What's happening? We believe it is important to view events in the right context.
What happened through the bull rally over the last 12-18 months was that a lot of future growth and earnings got priced in. Investors saw an economic recovery on the horizon - both structural and cyclical. Now, with a lot of optimism already priced in, investors will be on the lookout for concrete outcomes.
So let's have a look at how demand is panning out at the ground level right now.
We came across an article in Livemint that sheds light on the consumer demand landscape. If government numbers are to be believed, consumption expenditure is expected to grow by 11.8% YoY during the January-March quarter.

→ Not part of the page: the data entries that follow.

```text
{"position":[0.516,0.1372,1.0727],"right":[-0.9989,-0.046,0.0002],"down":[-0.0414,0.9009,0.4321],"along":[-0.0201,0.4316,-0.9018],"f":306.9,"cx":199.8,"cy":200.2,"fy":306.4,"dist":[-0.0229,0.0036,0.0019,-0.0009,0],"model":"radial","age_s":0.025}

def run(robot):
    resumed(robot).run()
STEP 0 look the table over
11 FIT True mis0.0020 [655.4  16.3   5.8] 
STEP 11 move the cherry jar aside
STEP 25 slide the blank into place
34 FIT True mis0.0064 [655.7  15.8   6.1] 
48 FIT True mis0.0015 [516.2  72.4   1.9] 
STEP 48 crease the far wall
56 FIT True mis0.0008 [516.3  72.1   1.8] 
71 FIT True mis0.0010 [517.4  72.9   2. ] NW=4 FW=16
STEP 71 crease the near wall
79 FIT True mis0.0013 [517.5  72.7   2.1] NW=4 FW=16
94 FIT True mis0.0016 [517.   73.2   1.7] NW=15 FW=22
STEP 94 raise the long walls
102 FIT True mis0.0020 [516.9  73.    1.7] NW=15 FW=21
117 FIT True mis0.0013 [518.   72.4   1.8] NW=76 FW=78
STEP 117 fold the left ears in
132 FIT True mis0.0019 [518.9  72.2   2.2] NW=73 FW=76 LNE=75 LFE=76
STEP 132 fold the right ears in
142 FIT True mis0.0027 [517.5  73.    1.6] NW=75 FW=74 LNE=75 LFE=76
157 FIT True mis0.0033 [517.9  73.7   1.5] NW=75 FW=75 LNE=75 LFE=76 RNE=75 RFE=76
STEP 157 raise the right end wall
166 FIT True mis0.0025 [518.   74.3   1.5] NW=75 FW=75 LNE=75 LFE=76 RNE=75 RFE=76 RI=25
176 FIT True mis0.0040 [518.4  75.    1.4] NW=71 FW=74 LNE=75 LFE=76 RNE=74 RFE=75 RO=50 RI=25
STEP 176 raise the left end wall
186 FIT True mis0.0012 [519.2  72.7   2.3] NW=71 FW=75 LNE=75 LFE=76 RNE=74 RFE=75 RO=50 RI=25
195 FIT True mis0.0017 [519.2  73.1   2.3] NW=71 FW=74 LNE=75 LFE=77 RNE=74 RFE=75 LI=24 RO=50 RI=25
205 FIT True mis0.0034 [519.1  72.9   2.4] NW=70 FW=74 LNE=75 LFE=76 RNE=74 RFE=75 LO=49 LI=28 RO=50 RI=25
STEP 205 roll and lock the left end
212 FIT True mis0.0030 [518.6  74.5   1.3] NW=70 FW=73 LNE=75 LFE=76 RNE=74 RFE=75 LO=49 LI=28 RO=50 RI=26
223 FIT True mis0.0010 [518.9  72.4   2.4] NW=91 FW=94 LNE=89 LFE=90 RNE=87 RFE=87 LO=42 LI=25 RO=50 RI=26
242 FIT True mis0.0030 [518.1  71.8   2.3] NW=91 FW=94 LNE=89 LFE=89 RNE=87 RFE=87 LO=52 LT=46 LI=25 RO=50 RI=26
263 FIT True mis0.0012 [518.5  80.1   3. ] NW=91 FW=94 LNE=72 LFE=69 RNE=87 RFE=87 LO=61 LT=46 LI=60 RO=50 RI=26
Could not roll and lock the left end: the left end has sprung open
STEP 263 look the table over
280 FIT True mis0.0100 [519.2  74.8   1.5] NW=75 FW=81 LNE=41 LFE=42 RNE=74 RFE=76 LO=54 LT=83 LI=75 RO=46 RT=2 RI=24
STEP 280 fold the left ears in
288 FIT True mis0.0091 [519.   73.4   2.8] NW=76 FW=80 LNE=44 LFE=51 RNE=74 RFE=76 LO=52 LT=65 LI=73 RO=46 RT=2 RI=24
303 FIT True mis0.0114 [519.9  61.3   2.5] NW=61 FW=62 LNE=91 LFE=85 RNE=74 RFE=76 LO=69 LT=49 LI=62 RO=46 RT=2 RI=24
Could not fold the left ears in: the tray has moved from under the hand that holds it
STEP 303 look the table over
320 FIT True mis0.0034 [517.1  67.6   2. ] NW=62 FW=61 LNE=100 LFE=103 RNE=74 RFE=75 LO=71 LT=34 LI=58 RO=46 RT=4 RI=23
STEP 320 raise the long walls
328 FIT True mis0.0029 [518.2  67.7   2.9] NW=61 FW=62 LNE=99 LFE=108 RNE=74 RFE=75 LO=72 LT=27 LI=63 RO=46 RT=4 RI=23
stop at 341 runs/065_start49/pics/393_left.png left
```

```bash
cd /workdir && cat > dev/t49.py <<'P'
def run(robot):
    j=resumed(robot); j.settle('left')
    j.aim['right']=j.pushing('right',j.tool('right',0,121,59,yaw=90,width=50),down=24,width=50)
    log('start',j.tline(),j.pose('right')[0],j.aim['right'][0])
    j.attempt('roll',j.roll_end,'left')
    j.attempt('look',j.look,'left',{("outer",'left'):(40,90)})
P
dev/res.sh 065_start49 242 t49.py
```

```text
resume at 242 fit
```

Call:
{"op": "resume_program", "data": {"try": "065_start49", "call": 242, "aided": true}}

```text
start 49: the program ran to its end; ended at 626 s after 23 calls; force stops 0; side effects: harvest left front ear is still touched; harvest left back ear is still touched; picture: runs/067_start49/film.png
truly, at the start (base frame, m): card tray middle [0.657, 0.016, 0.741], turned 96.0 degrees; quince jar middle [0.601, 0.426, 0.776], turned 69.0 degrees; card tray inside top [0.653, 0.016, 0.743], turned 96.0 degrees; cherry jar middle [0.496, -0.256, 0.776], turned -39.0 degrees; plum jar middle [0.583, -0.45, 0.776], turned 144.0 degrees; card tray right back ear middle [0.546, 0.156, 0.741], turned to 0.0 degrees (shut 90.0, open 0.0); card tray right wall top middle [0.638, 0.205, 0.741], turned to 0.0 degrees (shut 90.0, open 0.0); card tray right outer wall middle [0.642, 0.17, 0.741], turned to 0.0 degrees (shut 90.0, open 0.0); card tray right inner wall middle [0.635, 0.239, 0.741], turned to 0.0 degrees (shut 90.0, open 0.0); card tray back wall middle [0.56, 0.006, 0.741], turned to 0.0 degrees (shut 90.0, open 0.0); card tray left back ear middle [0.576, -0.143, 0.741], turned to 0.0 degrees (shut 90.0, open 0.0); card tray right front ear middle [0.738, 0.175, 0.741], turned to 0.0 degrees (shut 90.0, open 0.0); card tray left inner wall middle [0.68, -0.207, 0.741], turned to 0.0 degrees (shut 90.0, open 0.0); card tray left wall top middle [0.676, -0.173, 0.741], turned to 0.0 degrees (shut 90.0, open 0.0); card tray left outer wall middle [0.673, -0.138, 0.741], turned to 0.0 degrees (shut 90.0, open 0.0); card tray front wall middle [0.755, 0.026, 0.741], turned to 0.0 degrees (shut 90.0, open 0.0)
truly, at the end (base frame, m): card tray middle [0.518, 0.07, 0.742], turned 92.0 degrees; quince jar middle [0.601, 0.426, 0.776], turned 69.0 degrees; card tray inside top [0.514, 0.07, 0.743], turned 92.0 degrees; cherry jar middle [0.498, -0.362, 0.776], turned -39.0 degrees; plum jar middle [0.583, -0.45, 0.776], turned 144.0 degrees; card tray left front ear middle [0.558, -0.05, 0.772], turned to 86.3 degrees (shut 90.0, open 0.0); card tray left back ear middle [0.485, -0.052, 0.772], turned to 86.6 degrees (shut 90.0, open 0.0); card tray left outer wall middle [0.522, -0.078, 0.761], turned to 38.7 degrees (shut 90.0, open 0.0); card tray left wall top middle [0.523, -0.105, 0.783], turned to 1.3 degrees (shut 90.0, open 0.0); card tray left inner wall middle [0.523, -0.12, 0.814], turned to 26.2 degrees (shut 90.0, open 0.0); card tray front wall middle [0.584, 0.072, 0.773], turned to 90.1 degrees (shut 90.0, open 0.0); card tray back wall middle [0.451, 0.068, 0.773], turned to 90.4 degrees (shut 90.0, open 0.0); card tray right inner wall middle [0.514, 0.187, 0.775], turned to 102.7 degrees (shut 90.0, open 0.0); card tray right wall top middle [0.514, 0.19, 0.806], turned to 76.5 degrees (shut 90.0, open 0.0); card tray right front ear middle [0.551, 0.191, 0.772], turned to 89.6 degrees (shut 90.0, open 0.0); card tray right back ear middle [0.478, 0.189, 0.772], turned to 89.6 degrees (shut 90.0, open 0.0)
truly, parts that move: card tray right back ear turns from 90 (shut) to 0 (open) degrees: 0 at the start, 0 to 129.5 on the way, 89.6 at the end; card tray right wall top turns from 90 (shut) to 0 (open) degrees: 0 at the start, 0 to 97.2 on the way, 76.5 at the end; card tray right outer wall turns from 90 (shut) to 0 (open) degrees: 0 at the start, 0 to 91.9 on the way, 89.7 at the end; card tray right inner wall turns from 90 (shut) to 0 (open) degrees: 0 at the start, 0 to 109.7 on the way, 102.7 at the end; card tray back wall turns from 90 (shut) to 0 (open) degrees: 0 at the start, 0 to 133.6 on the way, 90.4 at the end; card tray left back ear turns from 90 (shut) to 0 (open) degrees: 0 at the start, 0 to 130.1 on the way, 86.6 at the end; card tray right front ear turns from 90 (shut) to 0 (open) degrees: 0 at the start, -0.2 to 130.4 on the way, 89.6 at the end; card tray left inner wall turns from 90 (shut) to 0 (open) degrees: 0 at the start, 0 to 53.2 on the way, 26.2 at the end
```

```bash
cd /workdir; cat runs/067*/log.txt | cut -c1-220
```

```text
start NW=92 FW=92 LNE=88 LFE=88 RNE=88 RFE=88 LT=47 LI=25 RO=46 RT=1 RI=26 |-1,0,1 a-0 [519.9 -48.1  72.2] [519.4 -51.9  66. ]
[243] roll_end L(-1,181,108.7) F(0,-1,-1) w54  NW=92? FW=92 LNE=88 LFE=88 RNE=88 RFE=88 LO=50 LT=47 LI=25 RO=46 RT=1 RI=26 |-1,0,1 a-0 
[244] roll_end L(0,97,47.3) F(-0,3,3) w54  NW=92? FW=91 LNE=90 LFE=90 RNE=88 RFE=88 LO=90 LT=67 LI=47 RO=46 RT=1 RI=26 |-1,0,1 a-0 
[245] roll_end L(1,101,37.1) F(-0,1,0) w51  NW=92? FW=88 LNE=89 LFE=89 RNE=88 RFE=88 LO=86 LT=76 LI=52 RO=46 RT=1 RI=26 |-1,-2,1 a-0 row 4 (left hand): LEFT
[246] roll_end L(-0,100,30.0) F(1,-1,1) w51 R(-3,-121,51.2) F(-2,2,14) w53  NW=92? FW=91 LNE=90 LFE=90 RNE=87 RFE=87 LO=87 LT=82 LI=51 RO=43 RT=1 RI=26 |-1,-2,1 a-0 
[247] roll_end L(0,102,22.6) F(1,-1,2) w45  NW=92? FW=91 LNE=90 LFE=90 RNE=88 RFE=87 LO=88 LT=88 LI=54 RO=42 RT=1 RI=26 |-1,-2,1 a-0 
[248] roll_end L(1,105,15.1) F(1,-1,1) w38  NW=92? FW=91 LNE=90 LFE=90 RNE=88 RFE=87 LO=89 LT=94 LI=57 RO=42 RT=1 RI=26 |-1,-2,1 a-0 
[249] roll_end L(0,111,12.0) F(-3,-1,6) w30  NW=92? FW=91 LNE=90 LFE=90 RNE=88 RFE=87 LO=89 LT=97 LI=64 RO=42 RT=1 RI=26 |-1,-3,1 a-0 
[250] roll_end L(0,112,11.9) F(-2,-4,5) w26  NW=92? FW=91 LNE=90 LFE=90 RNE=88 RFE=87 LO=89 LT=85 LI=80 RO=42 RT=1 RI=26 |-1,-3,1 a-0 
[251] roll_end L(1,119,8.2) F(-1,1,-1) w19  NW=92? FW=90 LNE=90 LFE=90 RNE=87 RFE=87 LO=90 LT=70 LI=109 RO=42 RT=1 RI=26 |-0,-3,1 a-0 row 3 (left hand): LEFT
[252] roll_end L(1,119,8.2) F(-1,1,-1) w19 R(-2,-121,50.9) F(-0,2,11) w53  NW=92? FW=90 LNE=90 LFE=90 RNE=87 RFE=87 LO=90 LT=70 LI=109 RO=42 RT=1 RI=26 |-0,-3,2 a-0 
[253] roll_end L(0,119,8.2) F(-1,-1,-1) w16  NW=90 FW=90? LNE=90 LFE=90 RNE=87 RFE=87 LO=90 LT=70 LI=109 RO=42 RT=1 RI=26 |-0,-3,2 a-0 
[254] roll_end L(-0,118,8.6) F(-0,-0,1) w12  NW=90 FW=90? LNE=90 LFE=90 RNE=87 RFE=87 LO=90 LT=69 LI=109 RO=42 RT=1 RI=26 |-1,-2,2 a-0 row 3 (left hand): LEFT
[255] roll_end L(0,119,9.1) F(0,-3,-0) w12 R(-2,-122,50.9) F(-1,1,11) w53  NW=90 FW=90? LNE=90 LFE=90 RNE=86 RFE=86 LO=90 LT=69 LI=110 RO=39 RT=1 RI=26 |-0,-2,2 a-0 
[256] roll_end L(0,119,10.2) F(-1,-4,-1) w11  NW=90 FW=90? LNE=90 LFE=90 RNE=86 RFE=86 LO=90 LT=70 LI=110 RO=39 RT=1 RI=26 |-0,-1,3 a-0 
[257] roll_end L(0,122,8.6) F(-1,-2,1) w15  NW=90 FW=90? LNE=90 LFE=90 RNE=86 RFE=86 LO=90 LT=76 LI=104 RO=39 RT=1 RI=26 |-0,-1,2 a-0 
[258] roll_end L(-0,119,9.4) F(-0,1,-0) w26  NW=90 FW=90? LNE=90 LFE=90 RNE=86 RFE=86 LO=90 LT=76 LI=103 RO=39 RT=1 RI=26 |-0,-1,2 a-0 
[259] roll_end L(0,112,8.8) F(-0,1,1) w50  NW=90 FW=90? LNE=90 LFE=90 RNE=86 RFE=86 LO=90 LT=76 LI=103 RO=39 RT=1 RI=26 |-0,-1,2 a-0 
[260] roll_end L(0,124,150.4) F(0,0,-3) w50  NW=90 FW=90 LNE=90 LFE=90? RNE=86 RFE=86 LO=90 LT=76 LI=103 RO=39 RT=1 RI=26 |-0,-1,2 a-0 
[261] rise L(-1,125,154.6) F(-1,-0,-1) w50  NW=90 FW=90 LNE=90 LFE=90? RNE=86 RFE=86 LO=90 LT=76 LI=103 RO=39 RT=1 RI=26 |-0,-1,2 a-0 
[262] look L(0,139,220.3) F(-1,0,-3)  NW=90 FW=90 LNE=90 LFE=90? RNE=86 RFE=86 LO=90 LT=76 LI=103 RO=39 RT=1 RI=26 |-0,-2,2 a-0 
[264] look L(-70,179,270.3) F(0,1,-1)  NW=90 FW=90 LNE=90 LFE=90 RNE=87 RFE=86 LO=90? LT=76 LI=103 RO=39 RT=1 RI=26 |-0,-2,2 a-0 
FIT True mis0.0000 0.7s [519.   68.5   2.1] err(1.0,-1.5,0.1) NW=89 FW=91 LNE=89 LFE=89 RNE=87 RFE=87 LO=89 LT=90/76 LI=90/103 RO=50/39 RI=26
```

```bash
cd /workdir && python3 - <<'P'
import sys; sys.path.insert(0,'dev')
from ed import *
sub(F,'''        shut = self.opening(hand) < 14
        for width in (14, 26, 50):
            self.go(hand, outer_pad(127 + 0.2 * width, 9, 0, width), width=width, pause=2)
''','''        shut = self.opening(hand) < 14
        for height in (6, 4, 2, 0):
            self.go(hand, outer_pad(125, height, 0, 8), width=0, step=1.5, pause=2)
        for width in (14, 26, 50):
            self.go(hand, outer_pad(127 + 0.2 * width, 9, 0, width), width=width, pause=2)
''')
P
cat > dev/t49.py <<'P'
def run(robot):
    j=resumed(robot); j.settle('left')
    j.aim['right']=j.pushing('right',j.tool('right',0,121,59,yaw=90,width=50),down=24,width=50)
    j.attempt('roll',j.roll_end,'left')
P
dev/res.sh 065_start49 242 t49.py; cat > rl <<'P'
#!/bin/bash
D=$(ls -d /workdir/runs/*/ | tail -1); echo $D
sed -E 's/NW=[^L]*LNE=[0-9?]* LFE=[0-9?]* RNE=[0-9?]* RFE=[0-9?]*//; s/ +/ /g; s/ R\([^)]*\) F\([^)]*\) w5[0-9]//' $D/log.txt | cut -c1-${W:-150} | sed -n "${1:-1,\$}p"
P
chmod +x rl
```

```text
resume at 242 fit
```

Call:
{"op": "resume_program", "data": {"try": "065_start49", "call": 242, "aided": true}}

Let's put this number in a proper context. In the December 2014 quarter, the growth in consumption expenditure was a meager 3.5% YoY. In comparison, the projection for the March quarter seems too optimistic; and more so because growth in the corresponding quarter of the previous year was a strong 7%. So it's not even a low base effect.
There seems to be a lot of contradictory perception of demand. While on the one hand, consumer sentiment surveys are showing an optimistic picture, the actual consumption figures don't seem to add up. One of the reasons that demand is likely to be muted in the short to medium term is the slowdown in rural and semi-urban markets. As per the article, some of the factors that have caused this demand slowdown are below normal rainfall, slowdown in government spending in rural areas, fall in global agricultural commodity prices, slowing rises in rural wages, and a drop in gold prices.
In our view, these are legitimate reasons for the slowdown in consumption to persist in the short to medium term. However, beyond the near-term challenges we believe that there strong long term growth drivers for India. With inflation levels easing and interest rate down-cycle kicking in, a sustainable economy recovery may not be too elusive.
So, there are two things that we would like to say... One, the economic forecasts and real economic outcomes are never the same. And so is the case with stock prices. What investors price into the stocks do not always match with real earnings. So stock price adjustments are always going to be there on either side... Don't be overwhelmed when stocks run up too much. Don't be depressed when corrections happen.
Two, when you study economic data, avoid focusing too much on short term events. Instead try to identify long term trends. This will help you focus on the big picture and avoid wrong decisions emerging from panic.